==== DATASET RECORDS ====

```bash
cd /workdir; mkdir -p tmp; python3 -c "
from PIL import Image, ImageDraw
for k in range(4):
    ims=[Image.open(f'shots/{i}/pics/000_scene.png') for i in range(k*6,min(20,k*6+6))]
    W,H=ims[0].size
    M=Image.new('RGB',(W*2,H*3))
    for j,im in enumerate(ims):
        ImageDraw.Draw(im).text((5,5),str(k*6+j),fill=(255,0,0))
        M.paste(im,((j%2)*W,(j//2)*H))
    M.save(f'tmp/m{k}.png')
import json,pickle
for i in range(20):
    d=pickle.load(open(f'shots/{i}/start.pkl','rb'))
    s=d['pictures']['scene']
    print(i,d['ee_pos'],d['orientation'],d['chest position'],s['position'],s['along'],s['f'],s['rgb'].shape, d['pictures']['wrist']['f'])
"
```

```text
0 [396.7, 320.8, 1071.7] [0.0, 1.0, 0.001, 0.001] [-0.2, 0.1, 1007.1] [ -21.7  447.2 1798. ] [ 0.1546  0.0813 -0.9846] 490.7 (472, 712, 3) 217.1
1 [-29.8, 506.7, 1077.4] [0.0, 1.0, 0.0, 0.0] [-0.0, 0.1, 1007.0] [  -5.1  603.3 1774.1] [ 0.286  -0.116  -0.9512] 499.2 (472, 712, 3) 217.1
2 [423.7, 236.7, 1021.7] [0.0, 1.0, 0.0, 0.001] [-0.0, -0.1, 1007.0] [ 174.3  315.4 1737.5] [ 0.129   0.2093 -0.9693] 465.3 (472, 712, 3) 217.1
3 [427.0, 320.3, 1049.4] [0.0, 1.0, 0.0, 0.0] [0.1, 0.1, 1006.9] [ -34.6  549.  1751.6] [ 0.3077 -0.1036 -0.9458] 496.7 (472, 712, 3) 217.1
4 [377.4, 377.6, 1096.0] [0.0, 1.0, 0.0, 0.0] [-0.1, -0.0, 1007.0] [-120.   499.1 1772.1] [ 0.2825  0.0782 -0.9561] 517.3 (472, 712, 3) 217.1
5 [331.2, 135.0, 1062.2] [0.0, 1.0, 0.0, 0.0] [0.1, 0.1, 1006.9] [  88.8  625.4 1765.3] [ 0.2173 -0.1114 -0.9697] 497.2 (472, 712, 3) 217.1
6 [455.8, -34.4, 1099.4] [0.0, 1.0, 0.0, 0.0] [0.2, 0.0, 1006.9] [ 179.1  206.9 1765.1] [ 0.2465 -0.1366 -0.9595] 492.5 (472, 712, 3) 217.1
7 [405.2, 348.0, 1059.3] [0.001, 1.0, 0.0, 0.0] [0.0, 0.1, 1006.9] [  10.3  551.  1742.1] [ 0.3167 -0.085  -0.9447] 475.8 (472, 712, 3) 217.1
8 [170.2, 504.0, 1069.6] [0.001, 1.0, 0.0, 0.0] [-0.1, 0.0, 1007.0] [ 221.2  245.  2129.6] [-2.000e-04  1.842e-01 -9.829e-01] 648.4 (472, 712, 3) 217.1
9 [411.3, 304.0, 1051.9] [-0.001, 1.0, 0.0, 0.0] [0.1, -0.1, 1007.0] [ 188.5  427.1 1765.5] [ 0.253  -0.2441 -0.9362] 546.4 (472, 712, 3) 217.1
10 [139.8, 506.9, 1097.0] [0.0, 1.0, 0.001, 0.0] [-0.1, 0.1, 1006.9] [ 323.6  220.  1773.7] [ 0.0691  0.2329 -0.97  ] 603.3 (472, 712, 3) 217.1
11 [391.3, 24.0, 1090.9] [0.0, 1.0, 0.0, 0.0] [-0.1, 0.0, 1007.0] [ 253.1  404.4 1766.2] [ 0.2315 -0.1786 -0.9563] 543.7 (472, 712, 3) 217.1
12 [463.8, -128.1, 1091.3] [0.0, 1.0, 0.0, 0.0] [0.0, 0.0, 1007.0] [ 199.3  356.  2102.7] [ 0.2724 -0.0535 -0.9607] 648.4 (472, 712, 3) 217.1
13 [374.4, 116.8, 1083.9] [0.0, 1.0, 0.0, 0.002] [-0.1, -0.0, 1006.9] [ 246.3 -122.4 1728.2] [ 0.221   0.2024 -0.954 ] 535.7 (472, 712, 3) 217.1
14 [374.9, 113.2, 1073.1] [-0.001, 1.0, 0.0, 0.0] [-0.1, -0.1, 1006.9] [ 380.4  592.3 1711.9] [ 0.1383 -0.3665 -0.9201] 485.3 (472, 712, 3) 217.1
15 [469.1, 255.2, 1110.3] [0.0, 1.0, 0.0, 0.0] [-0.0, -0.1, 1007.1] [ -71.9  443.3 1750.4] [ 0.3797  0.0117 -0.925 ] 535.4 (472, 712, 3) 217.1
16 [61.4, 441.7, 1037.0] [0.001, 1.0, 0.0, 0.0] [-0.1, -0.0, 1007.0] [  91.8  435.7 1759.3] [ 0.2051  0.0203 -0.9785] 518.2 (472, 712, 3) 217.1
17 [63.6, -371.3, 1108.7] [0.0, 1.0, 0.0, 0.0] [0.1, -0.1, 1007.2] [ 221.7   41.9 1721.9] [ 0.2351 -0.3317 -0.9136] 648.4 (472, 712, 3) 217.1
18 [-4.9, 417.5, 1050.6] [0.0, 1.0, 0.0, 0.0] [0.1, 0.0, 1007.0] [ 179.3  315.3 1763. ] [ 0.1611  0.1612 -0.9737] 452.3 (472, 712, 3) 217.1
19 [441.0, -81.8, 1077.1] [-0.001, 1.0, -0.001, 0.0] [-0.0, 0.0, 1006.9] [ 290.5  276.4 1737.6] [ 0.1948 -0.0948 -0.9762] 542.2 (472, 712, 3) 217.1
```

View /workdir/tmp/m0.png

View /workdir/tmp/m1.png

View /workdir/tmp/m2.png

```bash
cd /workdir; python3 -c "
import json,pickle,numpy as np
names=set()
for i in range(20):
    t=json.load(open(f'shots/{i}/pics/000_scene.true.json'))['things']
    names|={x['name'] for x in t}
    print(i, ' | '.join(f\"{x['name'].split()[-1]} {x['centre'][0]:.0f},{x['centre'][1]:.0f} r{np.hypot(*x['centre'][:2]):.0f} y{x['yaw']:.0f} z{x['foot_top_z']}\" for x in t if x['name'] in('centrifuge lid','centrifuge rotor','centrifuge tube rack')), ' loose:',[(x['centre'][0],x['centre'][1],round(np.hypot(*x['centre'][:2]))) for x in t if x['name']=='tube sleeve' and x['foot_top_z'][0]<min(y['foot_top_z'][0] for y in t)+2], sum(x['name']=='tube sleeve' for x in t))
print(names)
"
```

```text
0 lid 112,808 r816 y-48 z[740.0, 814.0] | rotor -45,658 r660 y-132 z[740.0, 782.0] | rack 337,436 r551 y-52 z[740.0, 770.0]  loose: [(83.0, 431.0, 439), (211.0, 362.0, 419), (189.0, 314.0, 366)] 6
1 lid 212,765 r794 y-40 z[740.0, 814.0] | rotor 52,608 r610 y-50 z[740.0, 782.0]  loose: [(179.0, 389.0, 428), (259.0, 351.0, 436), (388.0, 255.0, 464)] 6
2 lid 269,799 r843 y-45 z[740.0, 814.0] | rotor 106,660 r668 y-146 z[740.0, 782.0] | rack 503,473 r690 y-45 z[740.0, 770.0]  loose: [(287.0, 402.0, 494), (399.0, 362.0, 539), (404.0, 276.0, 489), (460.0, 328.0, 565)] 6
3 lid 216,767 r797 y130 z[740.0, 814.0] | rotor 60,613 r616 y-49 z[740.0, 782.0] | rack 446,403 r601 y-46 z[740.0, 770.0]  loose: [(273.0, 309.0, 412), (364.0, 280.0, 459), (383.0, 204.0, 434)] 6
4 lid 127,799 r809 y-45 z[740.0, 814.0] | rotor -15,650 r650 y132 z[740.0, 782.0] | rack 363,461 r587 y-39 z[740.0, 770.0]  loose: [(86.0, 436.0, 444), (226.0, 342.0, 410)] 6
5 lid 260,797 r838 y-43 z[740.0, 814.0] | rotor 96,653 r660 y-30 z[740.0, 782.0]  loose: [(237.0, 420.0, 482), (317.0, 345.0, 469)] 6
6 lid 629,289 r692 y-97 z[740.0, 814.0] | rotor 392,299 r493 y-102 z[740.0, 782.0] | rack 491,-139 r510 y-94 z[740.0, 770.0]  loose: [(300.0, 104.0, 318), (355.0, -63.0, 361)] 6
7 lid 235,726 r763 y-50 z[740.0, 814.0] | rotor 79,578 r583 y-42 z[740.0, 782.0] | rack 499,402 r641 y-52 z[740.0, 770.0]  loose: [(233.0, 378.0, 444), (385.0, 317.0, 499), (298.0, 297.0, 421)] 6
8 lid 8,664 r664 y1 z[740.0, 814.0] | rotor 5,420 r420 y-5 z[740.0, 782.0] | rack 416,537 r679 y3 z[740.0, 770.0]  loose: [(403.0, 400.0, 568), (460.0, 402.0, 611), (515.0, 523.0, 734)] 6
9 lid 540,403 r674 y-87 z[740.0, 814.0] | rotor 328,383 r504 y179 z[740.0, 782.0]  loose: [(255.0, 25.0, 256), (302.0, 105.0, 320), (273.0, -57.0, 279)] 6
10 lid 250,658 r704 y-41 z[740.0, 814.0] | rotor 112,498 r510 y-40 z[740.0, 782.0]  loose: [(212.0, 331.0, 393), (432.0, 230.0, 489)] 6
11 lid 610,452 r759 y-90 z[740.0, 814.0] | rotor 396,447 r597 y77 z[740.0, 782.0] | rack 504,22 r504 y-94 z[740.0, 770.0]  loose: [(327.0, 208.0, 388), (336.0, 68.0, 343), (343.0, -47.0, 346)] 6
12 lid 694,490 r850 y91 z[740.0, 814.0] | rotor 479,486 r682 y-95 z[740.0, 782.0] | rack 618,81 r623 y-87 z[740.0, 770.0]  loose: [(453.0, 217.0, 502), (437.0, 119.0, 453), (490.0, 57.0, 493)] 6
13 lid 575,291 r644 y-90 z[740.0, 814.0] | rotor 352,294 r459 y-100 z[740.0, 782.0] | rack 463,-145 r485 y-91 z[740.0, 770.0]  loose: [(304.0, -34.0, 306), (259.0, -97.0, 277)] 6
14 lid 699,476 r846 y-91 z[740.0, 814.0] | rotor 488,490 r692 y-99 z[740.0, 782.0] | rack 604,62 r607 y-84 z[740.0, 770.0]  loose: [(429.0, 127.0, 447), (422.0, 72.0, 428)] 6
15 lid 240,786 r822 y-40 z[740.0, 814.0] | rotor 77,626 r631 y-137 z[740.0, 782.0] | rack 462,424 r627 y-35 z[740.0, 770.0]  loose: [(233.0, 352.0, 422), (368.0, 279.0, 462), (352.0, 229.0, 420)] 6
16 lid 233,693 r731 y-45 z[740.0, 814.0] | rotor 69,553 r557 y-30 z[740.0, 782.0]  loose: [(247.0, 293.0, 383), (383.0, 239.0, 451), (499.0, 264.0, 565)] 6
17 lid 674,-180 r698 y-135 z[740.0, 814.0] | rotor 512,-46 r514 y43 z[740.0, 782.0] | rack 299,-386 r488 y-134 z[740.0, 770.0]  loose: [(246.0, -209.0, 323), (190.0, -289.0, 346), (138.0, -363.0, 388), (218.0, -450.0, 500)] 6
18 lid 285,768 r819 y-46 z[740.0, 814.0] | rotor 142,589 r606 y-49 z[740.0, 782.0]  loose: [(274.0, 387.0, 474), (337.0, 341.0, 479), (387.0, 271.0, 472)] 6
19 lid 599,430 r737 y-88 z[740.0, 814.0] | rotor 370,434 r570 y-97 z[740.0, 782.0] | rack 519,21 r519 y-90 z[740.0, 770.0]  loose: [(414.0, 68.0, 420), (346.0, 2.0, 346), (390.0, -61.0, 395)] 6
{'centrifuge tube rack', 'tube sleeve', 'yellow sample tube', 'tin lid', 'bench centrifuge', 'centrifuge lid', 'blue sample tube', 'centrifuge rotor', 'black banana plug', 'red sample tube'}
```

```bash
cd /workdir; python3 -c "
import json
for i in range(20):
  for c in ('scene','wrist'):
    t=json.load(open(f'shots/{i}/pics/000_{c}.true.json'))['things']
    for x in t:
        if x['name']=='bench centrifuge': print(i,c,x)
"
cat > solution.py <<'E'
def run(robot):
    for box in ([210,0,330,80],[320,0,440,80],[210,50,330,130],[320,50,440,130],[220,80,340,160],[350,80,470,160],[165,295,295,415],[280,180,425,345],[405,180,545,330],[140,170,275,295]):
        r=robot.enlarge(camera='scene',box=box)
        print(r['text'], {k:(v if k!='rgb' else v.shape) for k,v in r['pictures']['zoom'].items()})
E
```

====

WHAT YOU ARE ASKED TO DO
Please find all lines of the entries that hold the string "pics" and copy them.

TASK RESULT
    ims=[Image.open(f'shots/{i}/pics/000_scene.png') for i in range(k*6,min(20,k*6+6))]
    t=json.load(open(f'shots/{i}/pics/000_scene.true.json'))['things']
    t=json.load(open(f'shots/{i}/pics/000_{c}.true.json'))['things']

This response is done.